Foresters delimb, thin trees in Selkirk Heights, British Columbia, in wildfire prevention program that aims to keep fire intensity at ground level, prevent spread of flames to forest canopy

GOLDEN, British Columbia , June 26, 2013 () – A partnership between the BC Forest Protection Branch and the Town of Golden and Area Emergency Management Program (GAEMP) brought unit crews from the Columbia Fire Zone of the Southeast Fire Centre to Selkirk Heights recently. The aim of the project was to continue working on the Wildfire Prevention Program that was launched in the summer of 2012.

Crews were on site from June 17 to 20 and focussed on the removal of dangerous trees and reducing the natural fuel load on the forest floor. The results of the project will help limit the rapid spread of fire in the event of a wildfire and allow faster access for initial attack crews.

“Wildfire mitigation work has a long list of benefits to our community,” said Town of Golden Mayor Christina Benty. “This project will help retain healthy trees and other plant species while reducing forest fuel loads. The end results will provide healthy green park land and ultimately help decrease the rapid spread of wildfire.”

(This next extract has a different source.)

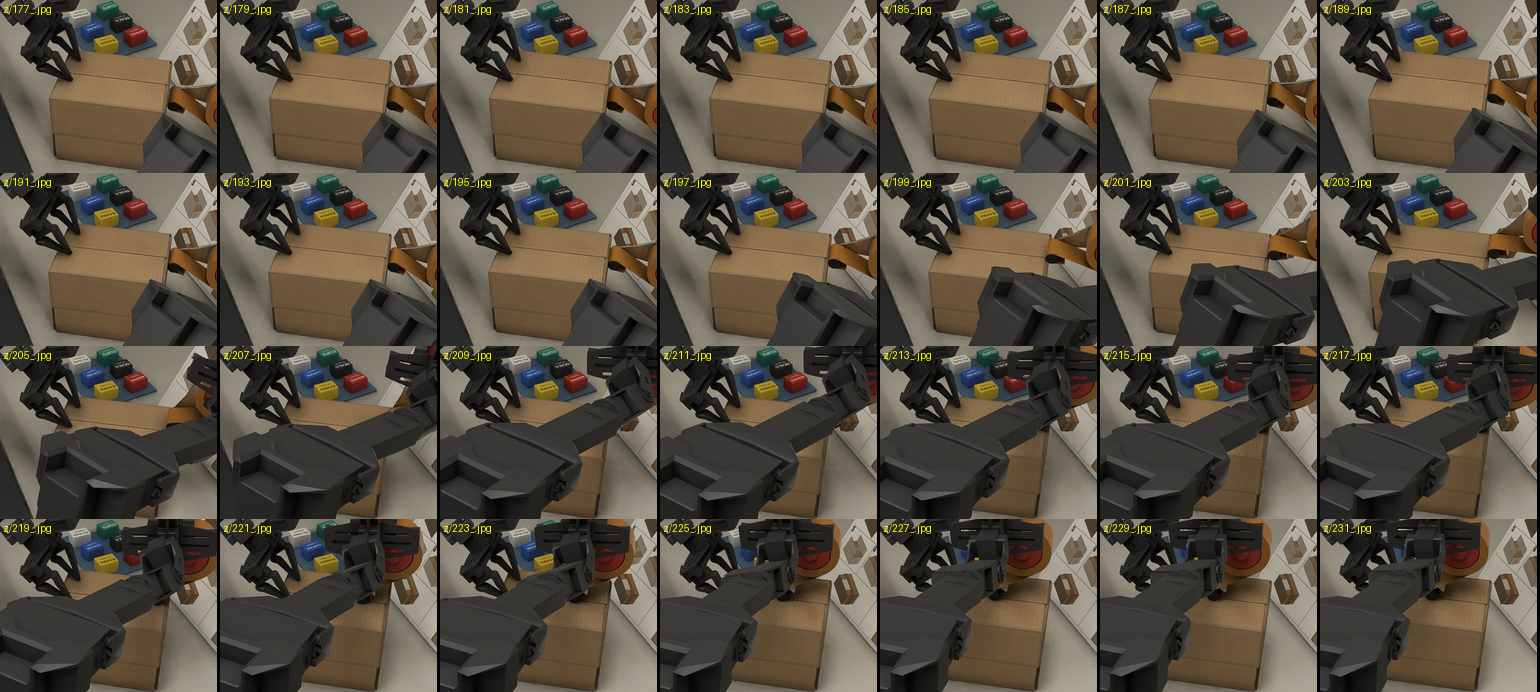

Steve Lemon is a forestry protection assistant out of the Columbia Fire Zone. He said the work being done on the site has been beneficial for both his team and Golden.

“It has been really good. We have been very happy with the level of organization and the amount of projects they have on the table. It is positive for us because it allows us to get some work done and it is a benefit to the town as well,” he said.

Lemon said the area they worked in would have been very dangerous if a fire had broken out.

“There were areas that you could not see through because of thickness. It was rats nest thick with no sight line through the area in places. This was very bad when we got here. From a fire perspective it would have been a very high intensity before because it was so dense,” he said.

Crews limbed out the branches to two metres above the ground.

“The point is to try and keep the fire intensity on the ground. That is the whole objective of the process. If there is a fire in the area it is not fire proof, but it keeps the fire on the ground and out of the canopy. It lessens the intensity. This makes it travel slower and will allow firefighters to get in to the area and work it,” Lemon said.

Jordan Petrovics, manager of recreation services for the Town of Golden, sees the clearing as a way to encourage more use in the area.

“From a parks space, there is a lot of potential in this to utilize the space as well as when we hold events up here,” he said.

“This initiative is part of a multi-year planning and implementation project focusing on protecting our community from wildfire with 90 per cent of the project funding provided by provincial government grants,” said David Love, manager of strategic initiatives for the Town of Golden.

“Employment of BC Forest Service firefighting personnel is a mutually beneficial arrangement between the Town and the Southeast Fire Centre as it helps reduce the cost to the Town of the overall project and maintain the skills of the unit crews when they are not employed fighting wildfires.”

Lemon said he thinks this kind of work can have many different benefits for residents.

“The first one is the fire management. It allows us to get control of fire before it gets into town. The second is from a wildlife perspective. There are homes here and a large bear population. Now that we have opened up the sight lines parents will be able to see their children running around in the forest. They will be able to see any predators in the area as well. This is something people may not know.”

He also said he believes the work being done will help educate people on its importance.

“I think there is a big education and people are getting it now. They are looking at the landscape. The real challenge for us is that we have spent a long time saying fire is bad and now we have to tell people that the investment is needed to protect the communities. We are going to burn what we took out to keep the intensity low.”